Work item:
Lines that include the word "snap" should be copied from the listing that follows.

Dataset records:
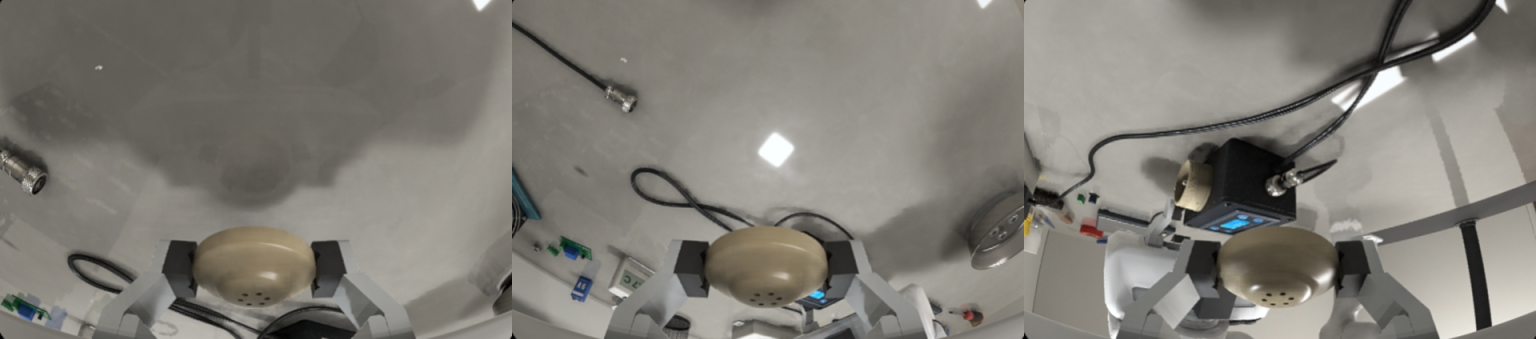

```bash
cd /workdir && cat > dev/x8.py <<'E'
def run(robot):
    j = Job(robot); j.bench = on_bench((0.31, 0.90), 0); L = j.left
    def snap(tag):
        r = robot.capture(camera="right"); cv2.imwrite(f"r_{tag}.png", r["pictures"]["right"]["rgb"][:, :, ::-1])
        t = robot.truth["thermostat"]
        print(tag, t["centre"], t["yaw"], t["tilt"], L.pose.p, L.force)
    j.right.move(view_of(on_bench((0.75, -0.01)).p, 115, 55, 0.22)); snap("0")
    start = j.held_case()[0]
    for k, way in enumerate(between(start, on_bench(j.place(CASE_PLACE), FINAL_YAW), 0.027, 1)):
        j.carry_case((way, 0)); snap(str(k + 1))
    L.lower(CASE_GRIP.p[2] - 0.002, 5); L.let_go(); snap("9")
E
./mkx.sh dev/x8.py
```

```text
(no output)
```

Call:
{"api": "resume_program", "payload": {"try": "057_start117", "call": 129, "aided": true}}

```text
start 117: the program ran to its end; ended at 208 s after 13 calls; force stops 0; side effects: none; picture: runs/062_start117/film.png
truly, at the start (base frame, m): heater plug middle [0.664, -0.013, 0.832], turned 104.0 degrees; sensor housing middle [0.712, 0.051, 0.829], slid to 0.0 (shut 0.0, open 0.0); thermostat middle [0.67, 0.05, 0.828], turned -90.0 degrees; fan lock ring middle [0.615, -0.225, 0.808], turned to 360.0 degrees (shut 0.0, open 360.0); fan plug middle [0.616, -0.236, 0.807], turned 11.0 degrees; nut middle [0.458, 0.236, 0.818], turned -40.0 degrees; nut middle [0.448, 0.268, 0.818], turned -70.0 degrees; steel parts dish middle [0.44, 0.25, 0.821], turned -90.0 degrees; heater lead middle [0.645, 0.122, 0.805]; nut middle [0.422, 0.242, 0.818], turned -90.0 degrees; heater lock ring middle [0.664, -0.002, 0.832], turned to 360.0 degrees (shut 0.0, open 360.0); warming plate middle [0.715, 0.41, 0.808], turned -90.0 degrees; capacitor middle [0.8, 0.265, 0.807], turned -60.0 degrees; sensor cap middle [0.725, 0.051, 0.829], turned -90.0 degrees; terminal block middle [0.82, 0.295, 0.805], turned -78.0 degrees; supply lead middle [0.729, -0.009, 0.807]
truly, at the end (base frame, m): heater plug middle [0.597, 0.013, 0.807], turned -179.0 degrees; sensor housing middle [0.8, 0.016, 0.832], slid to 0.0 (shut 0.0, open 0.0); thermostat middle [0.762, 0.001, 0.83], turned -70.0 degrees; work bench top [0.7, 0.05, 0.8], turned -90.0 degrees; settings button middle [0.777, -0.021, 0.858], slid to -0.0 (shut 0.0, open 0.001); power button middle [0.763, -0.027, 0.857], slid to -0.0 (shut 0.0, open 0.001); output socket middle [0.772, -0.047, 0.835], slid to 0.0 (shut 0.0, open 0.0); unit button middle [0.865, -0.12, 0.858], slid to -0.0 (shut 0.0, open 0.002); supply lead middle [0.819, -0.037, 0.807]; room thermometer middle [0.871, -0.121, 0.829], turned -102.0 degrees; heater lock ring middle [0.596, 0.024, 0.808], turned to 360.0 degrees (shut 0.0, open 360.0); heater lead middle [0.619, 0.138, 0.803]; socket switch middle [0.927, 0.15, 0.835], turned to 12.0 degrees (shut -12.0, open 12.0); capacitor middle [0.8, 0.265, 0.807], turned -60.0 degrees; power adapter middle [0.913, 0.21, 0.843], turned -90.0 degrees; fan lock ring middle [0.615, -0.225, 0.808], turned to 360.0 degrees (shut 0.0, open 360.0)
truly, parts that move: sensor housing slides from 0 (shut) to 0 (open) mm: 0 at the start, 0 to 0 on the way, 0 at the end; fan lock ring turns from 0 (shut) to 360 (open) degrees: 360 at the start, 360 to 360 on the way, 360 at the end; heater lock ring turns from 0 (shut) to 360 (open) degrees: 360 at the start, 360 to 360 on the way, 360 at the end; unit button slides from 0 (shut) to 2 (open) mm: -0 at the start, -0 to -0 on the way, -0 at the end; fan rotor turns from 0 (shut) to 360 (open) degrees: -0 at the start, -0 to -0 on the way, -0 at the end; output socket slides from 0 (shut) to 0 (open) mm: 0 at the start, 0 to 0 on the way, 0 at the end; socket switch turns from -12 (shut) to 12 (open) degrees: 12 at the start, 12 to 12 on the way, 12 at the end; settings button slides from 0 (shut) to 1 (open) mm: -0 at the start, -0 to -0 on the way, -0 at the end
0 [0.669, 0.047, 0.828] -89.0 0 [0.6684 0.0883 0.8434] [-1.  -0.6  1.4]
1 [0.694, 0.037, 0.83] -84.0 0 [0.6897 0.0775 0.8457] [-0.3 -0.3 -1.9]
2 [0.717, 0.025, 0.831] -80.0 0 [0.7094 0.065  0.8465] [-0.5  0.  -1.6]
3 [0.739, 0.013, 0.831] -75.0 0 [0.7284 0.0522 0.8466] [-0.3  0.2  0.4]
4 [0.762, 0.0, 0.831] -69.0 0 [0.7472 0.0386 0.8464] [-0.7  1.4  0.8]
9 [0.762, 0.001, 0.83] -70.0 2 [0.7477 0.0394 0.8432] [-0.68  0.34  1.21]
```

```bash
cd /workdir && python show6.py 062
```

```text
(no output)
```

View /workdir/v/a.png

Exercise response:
    def snap(tag):
    j.right.move(view_of(on_bench((0.75, -0.01)).p, 115, 55, 0.22)); snap("0")
        j.carry_case((way, 0)); snap(str(k + 1))
    L.lower(CASE_GRIP.p[2] - 0.002, 5); L.let_go(); snap("9")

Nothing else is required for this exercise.